Dafür erweiterten sie die Funktionen der patentierten Hochsicherheitsschleuse "Lock-Keeper". Ihre Entwicklung stellten sie auf dem "Bachelorpodium" des HPI vor, zu dem gut 200 Entscheider aus Politik, Wirtschaft, Wissenschaft und Gesellschaft nach Potsdam gekommen waren.

Die vom Bereich "Civil and National Security" der Siemens AG Schweiz vertriebene Schleusenlösung ermöglichte bislang - trotz Entkopplung von Netzen aus Sicherheitsgründen - schon den Transfer von Dateien und E-Mails sowie die Nutzung von Web Services. "Damit der Lock-Keeper auch Datenbankabgleich zulässt, haben wir ein spezielles Nachrichtenaustausch-System entwickelt und eingebaut", berichtete Sebastian Roschke, Sprecher der Bachelorprojektgruppe. Wie er betonte, ist der Abgleich sogar zwischen Datenbanksystemen unterschiedlicher Art möglich. Unterstützt werden beispielsweise die Systeme Oracle, DB2, MS SQL, MySQL, MaxDB und PostgreSQL.

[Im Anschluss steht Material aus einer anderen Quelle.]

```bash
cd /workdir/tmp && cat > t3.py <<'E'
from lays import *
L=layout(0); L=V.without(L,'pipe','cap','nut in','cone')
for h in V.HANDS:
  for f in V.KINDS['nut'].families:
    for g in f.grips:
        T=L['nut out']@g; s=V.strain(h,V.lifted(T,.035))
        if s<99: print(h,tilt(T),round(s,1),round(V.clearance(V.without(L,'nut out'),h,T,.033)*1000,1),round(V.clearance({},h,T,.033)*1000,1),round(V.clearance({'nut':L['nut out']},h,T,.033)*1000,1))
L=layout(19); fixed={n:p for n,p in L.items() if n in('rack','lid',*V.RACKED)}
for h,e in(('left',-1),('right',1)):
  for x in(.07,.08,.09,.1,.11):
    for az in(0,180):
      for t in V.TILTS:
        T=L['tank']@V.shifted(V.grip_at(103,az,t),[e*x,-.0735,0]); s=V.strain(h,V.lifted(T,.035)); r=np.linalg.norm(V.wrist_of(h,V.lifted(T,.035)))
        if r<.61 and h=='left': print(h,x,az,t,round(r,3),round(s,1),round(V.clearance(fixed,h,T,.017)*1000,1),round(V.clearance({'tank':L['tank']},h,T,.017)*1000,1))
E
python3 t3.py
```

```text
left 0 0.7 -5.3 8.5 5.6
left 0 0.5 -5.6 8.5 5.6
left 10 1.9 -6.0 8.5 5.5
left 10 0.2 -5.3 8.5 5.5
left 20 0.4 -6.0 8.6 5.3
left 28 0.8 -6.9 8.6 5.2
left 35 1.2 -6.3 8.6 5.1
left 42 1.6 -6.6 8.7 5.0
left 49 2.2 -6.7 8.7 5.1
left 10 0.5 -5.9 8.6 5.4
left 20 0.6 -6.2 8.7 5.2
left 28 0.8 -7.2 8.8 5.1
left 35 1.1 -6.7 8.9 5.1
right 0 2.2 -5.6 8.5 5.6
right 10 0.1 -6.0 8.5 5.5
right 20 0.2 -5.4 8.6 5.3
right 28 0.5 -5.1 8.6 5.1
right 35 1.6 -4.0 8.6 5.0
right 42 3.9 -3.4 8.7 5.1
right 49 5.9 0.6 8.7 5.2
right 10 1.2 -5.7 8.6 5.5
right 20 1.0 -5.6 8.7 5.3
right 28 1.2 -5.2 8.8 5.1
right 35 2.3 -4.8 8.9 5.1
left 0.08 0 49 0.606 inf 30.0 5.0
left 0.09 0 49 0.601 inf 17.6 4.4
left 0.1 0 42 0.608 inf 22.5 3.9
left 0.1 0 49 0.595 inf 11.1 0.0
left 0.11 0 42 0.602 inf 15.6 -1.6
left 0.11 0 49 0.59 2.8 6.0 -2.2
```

"Mit dieser Entwicklung reagiert unser Institut auf die stetig wachsenden Anforderungen von Politik und Wirtschaft an hoch sichere IT-Systeme", erläuterte HPI-Direktor Prof. Christoph Meinel, der das Bachelorprojekt an seinem Fachgebiet "Internet-Technologien und -Systeme" betreut hatte. Die neue Lösung ermöglicht es zum Beispiel, sensible Informationen zwischen großen Datenspeichern auch dann abzugleichen, wenn die Kommunikation über potenziell unsichere Netzwerke erfolgen muss. "Anwendungsbereiche für den erweiterten Lock-Keeper sind dort, wo große Flexibilität und hohe Sicherheit erforderlich sind, wie zum Beispiel im Bereich E-Government, E-Business und Finanzdienstleistungen", betonte Prof. Meinel.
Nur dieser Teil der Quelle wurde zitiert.